Reference

FluxNLPModel{T, S, C } <: AbstractNLPModel{T, S}

Data structure that makes the interfaces between neural networks defined with Flux.jl and NLPModels. A FluxNLPModel has fields

Arguments

• meta and counters retain informations about the FluxNLPModel;
• chain is the chained structure representing the neural network;
• data_train is the complete data training set;
• data_test is the complete data test;
• size_minibatch parametrizes the size of an training and test minibatches
• training_minibatch_iterator is an iterator over an training minibatches;
• test_minibatch_iterator is an iterator over the test minibatches;
• current_training_minibatch is the training minibatch used to evaluate the neural network;
• current_minibatch_test is the current test minibatch, it is not used in practice;
• w is the vector of weights/variables;

FluxNLPModel(chain_ANN data_train=MLDatasets.MNIST.traindata(Float32), data_test=MLDatasets.MNIST.testdata(Float32); size_minibatch=100)

Build a FluxNLPModel from the neural network represented by chain_ANN. chain_ANN is built using Flux.jl for more details.

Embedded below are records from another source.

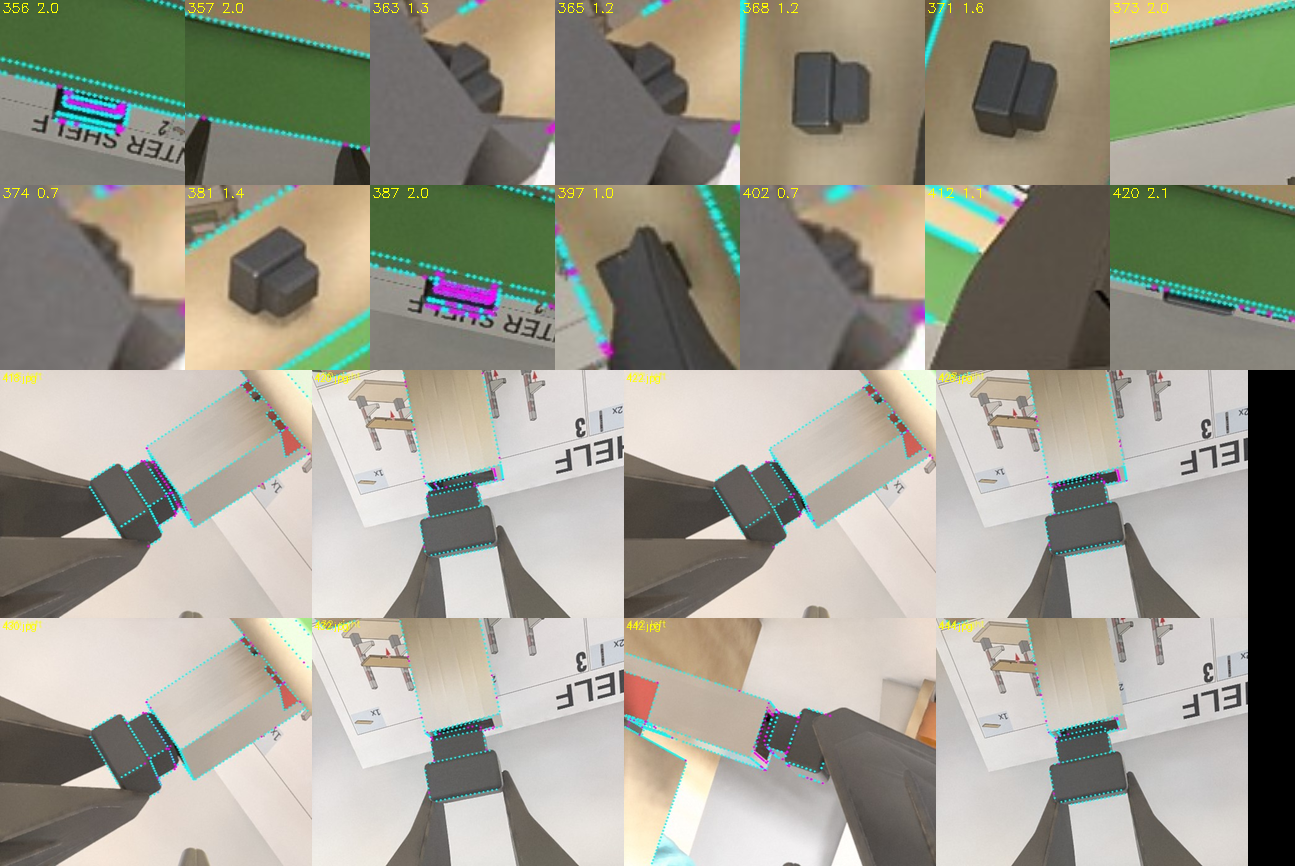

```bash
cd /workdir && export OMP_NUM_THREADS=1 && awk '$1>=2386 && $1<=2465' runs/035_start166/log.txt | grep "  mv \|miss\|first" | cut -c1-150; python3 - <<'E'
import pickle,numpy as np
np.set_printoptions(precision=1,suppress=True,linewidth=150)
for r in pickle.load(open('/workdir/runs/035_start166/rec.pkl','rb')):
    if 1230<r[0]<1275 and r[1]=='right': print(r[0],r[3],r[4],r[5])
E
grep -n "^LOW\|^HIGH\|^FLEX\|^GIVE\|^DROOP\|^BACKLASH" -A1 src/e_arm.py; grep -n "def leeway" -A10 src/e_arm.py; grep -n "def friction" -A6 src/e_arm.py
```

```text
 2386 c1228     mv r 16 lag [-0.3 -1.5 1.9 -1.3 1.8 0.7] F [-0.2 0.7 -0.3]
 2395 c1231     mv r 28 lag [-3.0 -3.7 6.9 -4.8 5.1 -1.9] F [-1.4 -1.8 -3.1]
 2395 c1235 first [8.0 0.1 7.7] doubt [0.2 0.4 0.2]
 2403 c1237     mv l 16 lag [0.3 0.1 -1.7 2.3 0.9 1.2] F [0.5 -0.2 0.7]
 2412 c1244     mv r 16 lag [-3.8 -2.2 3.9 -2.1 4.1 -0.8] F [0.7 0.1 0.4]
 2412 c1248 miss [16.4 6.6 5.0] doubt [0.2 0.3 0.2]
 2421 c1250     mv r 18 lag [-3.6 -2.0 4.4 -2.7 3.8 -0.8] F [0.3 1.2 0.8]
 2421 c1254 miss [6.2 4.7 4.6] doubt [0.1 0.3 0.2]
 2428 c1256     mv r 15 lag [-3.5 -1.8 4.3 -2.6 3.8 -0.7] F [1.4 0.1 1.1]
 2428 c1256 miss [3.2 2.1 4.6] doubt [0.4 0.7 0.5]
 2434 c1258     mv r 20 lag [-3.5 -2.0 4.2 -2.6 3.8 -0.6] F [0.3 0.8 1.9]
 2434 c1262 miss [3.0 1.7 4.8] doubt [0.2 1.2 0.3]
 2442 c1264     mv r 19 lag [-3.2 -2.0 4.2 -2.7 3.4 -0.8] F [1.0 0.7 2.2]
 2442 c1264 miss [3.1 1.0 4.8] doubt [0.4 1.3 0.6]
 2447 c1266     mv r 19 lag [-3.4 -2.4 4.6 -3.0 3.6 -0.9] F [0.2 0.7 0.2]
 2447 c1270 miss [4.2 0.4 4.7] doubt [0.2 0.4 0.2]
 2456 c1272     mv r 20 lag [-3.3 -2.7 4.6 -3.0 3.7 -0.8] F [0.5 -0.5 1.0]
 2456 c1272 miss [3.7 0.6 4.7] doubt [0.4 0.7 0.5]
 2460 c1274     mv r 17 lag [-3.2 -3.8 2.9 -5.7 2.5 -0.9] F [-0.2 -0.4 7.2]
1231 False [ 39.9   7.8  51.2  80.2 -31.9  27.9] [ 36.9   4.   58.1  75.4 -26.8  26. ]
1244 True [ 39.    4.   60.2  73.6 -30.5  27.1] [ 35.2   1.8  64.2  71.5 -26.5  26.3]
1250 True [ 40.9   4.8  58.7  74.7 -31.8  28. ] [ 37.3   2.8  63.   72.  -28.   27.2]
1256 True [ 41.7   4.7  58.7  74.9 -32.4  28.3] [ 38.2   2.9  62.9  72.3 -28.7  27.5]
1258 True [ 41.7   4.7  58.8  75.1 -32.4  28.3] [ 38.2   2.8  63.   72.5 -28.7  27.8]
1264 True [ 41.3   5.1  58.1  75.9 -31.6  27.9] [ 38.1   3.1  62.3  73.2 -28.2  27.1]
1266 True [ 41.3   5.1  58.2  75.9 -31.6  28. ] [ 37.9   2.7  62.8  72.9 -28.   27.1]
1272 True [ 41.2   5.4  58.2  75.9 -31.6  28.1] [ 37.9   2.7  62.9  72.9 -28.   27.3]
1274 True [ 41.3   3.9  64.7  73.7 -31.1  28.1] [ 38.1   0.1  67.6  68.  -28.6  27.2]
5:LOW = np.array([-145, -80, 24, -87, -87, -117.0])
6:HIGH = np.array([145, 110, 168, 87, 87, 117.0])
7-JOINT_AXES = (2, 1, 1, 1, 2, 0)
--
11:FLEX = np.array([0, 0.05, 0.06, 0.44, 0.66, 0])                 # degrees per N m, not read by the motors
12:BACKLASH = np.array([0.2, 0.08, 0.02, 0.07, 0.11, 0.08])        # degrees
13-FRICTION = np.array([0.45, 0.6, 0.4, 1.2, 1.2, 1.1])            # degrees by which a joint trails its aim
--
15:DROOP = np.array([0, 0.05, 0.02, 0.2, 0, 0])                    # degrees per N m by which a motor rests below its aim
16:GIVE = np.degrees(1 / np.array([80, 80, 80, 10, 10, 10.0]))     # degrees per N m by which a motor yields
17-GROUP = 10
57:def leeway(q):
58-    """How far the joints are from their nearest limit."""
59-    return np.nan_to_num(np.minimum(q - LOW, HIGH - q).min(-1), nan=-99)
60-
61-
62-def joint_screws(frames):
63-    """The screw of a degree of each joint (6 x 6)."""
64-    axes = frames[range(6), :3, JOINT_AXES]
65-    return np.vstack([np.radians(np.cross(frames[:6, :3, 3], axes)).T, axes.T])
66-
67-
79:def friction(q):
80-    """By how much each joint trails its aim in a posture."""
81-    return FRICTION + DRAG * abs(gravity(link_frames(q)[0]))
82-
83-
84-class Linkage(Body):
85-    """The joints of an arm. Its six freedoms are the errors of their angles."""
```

The other data required are: an iterator over the training dataset data_train, an iterator over the test dataset data_test and the size of the minibatch size_minibatch. Suppose (xtrn,ytrn) = Fluxnlp.data_train

accuracy(nlp::AbstractFluxNLPModel)

Compute the accuracy of the network nlp.chain on the entire test dataset. data_loader can be overwritten to include other data, device is set to cpu

minibatch_next_test!(nlp::AbstractFluxNLPModel)

Selects the next minibatch from nlp.test_minibatch_iterator. Returns the new current status of the iterator nlp.current_test_minibatch. minibatch_next_test! aims to be used in a loop or method call. if return false, it means that it reach the end of the mini-batch

minibatch_next_train!(nlp::AbstractFluxNLPModel)

Selects the next minibatch from nlp.training_minibatch_iterator. Returns the new current status of the iterator nlp.current_training_minibatch. minibatch_next_train! aims to be used in a loop or method call. if return false, it means that it reach the end of the mini-batch

reset_minibatch_test!(nlp::AbstractFluxNLPModel)

If a data_loader (an iterator object is passed to FluxNLPModel) then Select the first test minibatch for nlp.

reset_minibatch_train!(nlp::AbstractFluxNLPModel)

If a data_loader (an iterator object is passed to FluxNLPModel) then Select the first training minibatch for nlp.

set_vars!(model::AbstractFluxNLPModel{T,S}, new_w::AbstractVector{T}) where {T<:Number, S}

Sets the vaiables and rebuild the chain

update_type!(nlp::AbstractFluxNLPModel{T, S}, w::AbstractVector{V}) where {T, V, S}

Sets the variables and rebuild the chain to a specific type defined by weights.

g = grad!(nlp, w, g)

Evaluate ∇f(w), the gradient of the objective function at w in place.

Arguments

• nlp::AbstractFluxNLPModel{T, S}: the FluxNLPModel data struct;
• w::AbstractVector{V}: is the vector of weights/variables. The use of V allows for flexibility in specifying different precision types for weights and models.
• g::AbstractVector{}: the gradient vector.

Output

• g: the gradient at point w.

f = obj(nlp, w)

Evaluate the objective function f(w) of the non-linear programming (NLP) problem at the point w. 
If the precision of w and the precision expected by the nlp are different, ensure that the type of nlp.w matches the precision required by w.

Arguments

• nlp::AbstractFluxNLPModel{T, S}: the FluxNLPModel data struct;
• w::AbstractVector{V}: is the vector of weights/variables. The use of V allows for flexibility in specifying different precision types for weights and models.

Output

• f_w: the new objective function.

objgrad!(nlp, w, g)

Evaluate both f(w), the objective function of nlp at w, and ∇f(w), the gradient of the objective function at w in place.

Arguments

• nlp::AbstractFluxNLPModel{T, S}: the FluxNLPModel data struct;
• w::AbstractVector{V}: is the vector of weights/variables. The use of V allows for flexibility in specifying different precision types for weights and models.
• g::AbstractVector{V}: the gradient vector.

Output

• f_w, g: the new objective function, and the gradient at point w.